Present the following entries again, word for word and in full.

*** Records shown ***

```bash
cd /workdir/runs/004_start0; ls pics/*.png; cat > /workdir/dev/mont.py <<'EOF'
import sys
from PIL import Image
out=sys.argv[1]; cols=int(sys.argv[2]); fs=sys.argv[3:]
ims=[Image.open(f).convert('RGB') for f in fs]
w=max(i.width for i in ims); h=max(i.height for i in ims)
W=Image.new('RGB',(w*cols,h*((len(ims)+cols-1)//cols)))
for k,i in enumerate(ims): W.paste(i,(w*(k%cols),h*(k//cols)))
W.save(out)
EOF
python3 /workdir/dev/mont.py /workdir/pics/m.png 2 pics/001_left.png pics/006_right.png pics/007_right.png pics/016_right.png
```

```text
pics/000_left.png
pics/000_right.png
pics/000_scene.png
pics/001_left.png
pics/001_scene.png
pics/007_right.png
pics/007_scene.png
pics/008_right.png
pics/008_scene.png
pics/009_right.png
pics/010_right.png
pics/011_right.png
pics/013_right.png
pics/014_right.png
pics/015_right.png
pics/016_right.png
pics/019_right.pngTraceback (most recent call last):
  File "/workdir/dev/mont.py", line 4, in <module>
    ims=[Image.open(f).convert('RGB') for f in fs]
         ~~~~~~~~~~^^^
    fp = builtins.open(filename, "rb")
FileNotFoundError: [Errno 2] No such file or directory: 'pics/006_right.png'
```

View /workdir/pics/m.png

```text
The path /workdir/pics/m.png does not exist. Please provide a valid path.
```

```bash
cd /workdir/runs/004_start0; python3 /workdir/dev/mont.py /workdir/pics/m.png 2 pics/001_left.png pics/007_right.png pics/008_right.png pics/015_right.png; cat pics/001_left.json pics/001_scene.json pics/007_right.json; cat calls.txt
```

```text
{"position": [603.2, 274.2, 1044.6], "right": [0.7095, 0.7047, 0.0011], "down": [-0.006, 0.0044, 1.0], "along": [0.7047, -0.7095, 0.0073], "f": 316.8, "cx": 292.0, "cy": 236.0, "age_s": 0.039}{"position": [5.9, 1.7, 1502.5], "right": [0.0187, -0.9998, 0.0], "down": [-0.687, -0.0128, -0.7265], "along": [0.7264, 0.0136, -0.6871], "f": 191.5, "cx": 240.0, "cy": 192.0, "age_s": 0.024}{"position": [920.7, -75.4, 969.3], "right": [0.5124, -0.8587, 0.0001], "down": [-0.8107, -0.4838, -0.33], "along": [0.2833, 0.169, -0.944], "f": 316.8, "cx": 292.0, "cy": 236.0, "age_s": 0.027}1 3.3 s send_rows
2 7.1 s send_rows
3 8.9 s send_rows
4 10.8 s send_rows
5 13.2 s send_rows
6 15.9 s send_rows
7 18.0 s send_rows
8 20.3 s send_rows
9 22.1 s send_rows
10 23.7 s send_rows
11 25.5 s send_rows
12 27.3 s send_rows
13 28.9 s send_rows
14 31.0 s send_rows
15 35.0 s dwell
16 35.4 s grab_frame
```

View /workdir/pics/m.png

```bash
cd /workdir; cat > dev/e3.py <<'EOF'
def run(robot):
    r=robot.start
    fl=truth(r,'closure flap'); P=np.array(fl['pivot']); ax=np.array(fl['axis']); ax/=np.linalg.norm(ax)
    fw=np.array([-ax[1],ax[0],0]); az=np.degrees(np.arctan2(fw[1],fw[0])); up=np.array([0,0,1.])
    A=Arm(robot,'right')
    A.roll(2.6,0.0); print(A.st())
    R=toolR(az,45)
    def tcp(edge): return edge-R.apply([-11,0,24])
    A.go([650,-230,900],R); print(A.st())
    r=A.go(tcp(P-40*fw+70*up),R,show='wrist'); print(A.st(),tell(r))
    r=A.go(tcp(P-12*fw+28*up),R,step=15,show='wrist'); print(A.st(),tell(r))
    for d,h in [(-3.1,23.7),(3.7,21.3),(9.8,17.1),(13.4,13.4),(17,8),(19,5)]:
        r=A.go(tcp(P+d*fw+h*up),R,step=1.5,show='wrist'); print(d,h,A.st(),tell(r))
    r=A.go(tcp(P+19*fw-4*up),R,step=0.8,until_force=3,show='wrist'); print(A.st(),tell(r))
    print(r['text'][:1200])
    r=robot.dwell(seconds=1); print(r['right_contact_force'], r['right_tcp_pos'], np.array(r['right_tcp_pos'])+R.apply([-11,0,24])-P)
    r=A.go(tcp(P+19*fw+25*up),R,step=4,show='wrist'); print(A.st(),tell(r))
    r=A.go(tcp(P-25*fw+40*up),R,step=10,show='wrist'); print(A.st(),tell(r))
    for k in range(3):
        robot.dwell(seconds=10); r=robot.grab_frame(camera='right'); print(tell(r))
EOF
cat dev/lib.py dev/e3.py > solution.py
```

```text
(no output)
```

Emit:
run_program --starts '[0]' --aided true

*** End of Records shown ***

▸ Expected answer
```bash
cd /workdir/runs/004_start0; ls pics/*.png; cat > /workdir/dev/mont.py <<'EOF'
import sys
from PIL import Image
out=sys.argv[1]; cols=int(sys.argv[2]); fs=sys.argv[3:]
ims=[Image.open(f).convert('RGB') for f in fs]
w=max(i.width for i in ims); h=max(i.height for i in ims)
W=Image.new('RGB',(w*cols,h*((len(ims)+cols-1)//cols)))
for k,i in enumerate(ims): W.paste(i,(w*(k%cols),h*(k//cols)))
W.save(out)
EOF
python3 /workdir/dev/mont.py /workdir/pics/m.png 2 pics/001_left.png pics/006_right.png pics/007_right.png pics/016_right.png
```

```text
pics/000_left.png
pics/000_right.png
pics/000_scene.png
pics/001_left.png
pics/001_scene.png
pics/007_right.png
pics/007_scene.png
pics/008_right.png
pics/008_scene.png
pics/009_right.png
pics/010_right.png
pics/011_right.png
pics/013_right.png
pics/014_right.png
pics/015_right.png
pics/016_right.png
pics/019_right.pngTraceback (most recent call last):
  File "/workdir/dev/mont.py", line 4, in <module>
    ims=[Image.open(f).convert('RGB') for f in fs]
         ~~~~~~~~~~^^^
    fp = builtins.open(filename, "rb")
FileNotFoundError: [Errno 2] No such file or directory: 'pics/006_right.png'
```

View /workdir/pics/m.png

```text
The path /workdir/pics/m.png does not exist. Please provide a valid path.
```

```bash
cd /workdir/runs/004_start0; python3 /workdir/dev/mont.py /workdir/pics/m.png 2 pics/001_left.png pics/007_right.png pics/008_right.png pics/015_right.png; cat pics/001_left.json pics/001_scene.json pics/007_right.json; cat calls.txt
```

```text
{"position": [603.2, 274.2, 1044.6], "right": [0.7095, 0.7047, 0.0011], "down": [-0.006, 0.0044, 1.0], "along": [0.7047, -0.7095, 0.0073], "f": 316.8, "cx": 292.0, "cy": 236.0, "age_s": 0.039}{"position": [5.9, 1.7, 1502.5], "right": [0.0187, -0.9998, 0.0], "down": [-0.687, -0.0128, -0.7265], "along": [0.7264, 0.0136, -0.6871], "f": 191.5, "cx": 240.0, "cy": 192.0, "age_s": 0.024}{"position": [920.7, -75.4, 969.3], "right": [0.5124, -0.8587, 0.0001], "down": [-0.8107, -0.4838, -0.33], "along": [0.2833, 0.169, -0.944], "f": 316.8, "cx": 292.0, "cy": 236.0, "age_s": 0.027}1 3.3 s send_rows
2 7.1 s send_rows
3 8.9 s send_rows
4 10.8 s send_rows
5 13.2 s send_rows
6 15.9 s send_rows
7 18.0 s send_rows
8 20.3 s send_rows
9 22.1 s send_rows
10 23.7 s send_rows
11 25.5 s send_rows
12 27.3 s send_rows
13 28.9 s send_rows
14 31.0 s send_rows
15 35.0 s dwell
16 35.4 s grab_frame
```

View /workdir/pics/m.png

```bash
cd /workdir; cat > dev/e3.py <<'EOF'
def run(robot):
    r=robot.start
    fl=truth(r,'closure flap'); P=np.array(fl['pivot']); ax=np.array(fl['axis']); ax/=np.linalg.norm(ax)
    fw=np.array([-ax[1],ax[0],0]); az=np.degrees(np.arctan2(fw[1],fw[0])); up=np.array([0,0,1.])
    A=Arm(robot,'right')
    A.roll(2.6,0.0); print(A.st())
    R=toolR(az,45)
    def tcp(edge): return edge-R.apply([-11,0,24])
    A.go([650,-230,900],R); print(A.st())
    r=A.go(tcp(P-40*fw+70*up),R,show='wrist'); print(A.st(),tell(r))
    r=A.go(tcp(P-12*fw+28*up),R,step=15,show='wrist'); print(A.st(),tell(r))
    for d,h in [(-3.1,23.7),(3.7,21.3),(9.8,17.1),(13.4,13.4),(17,8),(19,5)]:
        r=A.go(tcp(P+d*fw+h*up),R,step=1.5,show='wrist'); print(d,h,A.st(),tell(r))
    r=A.go(tcp(P+19*fw-4*up),R,step=0.8,until_force=3,show='wrist'); print(A.st(),tell(r))
    print(r['text'][:1200])
    r=robot.dwell(seconds=1); print(r['right_contact_force'], r['right_tcp_pos'], np.array(r['right_tcp_pos'])+R.apply([-11,0,24])-P)
    r=A.go(tcp(P+19*fw+25*up),R,step=4,show='wrist'); print(A.st(),tell(r))
    r=A.go(tcp(P-25*fw+40*up),R,step=10,show='wrist'); print(A.st(),tell(r))
    for k in range(3):
        robot.dwell(seconds=10); r=robot.grab_frame(camera='right'); print(tell(r))
EOF
cat dev/lib.py dev/e3.py > solution.py
```

```text
(no output)
```

Emit:
run_program --starts '[0]' --aided true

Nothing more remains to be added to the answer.